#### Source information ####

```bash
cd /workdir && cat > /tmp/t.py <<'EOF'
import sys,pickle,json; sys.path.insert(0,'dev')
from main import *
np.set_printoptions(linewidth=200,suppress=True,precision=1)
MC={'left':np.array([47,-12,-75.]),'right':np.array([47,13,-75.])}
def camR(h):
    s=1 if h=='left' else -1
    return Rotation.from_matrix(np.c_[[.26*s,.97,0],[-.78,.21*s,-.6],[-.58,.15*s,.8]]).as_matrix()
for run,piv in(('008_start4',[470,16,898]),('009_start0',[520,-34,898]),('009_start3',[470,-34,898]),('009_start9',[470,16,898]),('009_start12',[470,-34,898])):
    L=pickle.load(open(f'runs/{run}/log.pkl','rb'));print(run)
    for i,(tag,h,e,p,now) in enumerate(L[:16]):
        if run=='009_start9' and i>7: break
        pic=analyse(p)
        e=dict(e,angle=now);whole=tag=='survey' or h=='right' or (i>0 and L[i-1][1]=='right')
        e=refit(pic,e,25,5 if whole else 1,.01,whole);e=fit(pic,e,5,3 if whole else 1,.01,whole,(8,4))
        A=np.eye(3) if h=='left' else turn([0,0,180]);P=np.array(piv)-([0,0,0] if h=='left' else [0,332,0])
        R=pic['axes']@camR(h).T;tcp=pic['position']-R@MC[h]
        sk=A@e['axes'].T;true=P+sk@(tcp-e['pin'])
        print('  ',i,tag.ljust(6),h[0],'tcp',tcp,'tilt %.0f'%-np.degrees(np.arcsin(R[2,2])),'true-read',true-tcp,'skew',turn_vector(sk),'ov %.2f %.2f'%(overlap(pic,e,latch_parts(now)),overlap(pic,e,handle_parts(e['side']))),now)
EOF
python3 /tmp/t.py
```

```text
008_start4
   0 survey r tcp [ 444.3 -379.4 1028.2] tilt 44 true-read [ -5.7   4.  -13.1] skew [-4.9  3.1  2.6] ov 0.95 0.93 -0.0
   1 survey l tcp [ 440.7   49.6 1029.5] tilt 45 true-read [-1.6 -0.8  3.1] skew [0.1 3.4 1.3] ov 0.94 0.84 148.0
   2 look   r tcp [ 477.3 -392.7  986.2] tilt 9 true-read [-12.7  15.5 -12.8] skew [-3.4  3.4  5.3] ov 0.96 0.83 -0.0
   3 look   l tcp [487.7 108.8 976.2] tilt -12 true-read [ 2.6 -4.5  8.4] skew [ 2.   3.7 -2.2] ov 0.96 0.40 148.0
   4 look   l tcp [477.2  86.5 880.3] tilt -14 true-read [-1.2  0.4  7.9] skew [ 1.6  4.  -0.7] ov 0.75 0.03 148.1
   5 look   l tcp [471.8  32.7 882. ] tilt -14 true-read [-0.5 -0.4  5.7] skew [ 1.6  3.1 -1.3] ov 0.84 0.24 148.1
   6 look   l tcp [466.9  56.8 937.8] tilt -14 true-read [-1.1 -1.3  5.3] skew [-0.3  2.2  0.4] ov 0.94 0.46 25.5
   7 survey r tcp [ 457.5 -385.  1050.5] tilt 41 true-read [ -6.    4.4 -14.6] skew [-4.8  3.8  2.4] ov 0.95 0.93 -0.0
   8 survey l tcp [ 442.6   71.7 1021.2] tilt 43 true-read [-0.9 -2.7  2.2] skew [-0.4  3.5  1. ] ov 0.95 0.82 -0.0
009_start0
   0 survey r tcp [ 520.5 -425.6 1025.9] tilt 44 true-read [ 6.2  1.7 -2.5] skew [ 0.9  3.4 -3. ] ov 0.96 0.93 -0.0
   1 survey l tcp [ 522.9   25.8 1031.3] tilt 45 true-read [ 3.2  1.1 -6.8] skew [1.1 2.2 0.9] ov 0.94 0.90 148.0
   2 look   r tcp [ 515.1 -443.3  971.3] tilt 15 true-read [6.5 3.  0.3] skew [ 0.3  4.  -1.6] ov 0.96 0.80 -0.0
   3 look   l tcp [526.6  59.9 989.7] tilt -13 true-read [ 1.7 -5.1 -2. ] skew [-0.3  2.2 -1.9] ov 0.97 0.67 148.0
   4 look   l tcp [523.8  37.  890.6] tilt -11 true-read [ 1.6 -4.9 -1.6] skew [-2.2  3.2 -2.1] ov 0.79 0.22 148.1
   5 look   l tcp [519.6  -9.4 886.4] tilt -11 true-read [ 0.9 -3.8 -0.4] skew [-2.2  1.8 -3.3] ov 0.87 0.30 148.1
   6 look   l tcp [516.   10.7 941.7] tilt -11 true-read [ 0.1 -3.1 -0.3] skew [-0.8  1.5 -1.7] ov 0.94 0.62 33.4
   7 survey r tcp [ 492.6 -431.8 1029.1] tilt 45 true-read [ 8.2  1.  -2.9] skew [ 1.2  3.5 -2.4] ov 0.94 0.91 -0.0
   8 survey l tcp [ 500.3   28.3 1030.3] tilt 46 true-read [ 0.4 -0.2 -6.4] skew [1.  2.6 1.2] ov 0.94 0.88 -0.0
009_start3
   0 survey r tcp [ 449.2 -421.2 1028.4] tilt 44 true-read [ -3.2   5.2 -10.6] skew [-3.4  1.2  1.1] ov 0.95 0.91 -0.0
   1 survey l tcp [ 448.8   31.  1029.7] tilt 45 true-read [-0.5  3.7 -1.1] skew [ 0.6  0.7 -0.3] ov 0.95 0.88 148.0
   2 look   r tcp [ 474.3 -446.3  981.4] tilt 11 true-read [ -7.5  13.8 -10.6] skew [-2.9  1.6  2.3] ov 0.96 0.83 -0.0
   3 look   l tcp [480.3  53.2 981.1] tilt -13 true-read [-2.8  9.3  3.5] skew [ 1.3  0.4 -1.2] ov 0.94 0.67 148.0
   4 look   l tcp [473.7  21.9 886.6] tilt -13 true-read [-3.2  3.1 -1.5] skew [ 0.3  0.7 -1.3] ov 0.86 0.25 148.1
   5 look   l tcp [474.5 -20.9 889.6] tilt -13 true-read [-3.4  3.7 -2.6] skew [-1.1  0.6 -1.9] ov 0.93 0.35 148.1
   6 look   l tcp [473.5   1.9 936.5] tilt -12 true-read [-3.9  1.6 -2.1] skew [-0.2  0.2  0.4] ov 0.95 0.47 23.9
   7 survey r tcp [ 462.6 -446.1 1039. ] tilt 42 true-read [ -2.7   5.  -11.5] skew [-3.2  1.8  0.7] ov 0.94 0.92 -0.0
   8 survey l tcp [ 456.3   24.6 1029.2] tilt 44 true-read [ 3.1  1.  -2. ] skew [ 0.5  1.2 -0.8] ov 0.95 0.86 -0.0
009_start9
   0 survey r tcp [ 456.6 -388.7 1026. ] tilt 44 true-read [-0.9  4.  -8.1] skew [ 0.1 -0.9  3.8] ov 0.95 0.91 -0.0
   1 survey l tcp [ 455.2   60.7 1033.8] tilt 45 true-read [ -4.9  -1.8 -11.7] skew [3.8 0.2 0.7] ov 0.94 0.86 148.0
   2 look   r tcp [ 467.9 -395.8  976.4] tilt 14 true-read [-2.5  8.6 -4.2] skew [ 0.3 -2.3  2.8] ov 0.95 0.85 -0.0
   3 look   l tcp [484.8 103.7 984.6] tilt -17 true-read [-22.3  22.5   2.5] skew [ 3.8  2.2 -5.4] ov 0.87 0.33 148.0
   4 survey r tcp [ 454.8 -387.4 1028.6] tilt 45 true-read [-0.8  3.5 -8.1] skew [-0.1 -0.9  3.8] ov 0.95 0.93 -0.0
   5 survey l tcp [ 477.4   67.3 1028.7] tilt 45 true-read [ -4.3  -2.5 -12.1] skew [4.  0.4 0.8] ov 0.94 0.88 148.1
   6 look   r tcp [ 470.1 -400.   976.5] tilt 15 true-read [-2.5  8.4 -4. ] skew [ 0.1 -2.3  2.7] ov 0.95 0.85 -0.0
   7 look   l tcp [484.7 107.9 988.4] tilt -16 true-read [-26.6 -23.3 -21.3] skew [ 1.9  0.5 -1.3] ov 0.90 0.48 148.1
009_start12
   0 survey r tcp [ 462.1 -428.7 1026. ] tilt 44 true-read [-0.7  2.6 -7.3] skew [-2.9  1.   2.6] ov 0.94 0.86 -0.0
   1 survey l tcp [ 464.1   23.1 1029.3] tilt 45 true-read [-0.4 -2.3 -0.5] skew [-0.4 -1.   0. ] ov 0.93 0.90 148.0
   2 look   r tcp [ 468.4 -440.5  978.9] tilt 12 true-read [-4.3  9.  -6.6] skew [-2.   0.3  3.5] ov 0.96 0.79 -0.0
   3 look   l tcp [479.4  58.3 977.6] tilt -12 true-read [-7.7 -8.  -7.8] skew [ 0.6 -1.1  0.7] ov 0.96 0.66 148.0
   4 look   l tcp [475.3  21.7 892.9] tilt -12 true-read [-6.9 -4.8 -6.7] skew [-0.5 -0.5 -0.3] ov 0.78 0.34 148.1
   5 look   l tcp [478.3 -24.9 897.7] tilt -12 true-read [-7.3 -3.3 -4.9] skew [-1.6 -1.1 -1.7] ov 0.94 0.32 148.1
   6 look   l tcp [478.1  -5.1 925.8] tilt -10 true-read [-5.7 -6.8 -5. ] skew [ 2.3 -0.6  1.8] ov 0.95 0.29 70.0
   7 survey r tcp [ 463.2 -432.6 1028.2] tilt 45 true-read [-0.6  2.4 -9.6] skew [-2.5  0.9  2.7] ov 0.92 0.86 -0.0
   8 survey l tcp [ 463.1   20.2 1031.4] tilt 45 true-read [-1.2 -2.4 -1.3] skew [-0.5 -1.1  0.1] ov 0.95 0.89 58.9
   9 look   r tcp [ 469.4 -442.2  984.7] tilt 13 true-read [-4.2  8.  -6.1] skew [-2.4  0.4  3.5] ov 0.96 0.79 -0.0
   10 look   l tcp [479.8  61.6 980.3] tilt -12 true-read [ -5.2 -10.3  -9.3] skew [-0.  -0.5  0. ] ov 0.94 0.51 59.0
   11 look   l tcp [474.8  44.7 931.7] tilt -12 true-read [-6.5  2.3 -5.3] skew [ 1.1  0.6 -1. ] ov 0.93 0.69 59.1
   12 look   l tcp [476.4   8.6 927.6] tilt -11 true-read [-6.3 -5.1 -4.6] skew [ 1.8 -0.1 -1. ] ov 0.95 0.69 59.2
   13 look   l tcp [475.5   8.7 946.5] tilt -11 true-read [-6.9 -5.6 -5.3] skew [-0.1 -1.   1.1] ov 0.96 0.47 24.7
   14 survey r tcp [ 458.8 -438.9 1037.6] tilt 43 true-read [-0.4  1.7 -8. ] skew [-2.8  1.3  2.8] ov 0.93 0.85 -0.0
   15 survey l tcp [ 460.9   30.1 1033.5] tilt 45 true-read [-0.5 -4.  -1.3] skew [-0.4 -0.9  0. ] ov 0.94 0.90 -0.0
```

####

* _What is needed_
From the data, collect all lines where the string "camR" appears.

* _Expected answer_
def camR(h):
        R=pic['axes']@camR(h).T;tcp=pic['position']-R@MC[h]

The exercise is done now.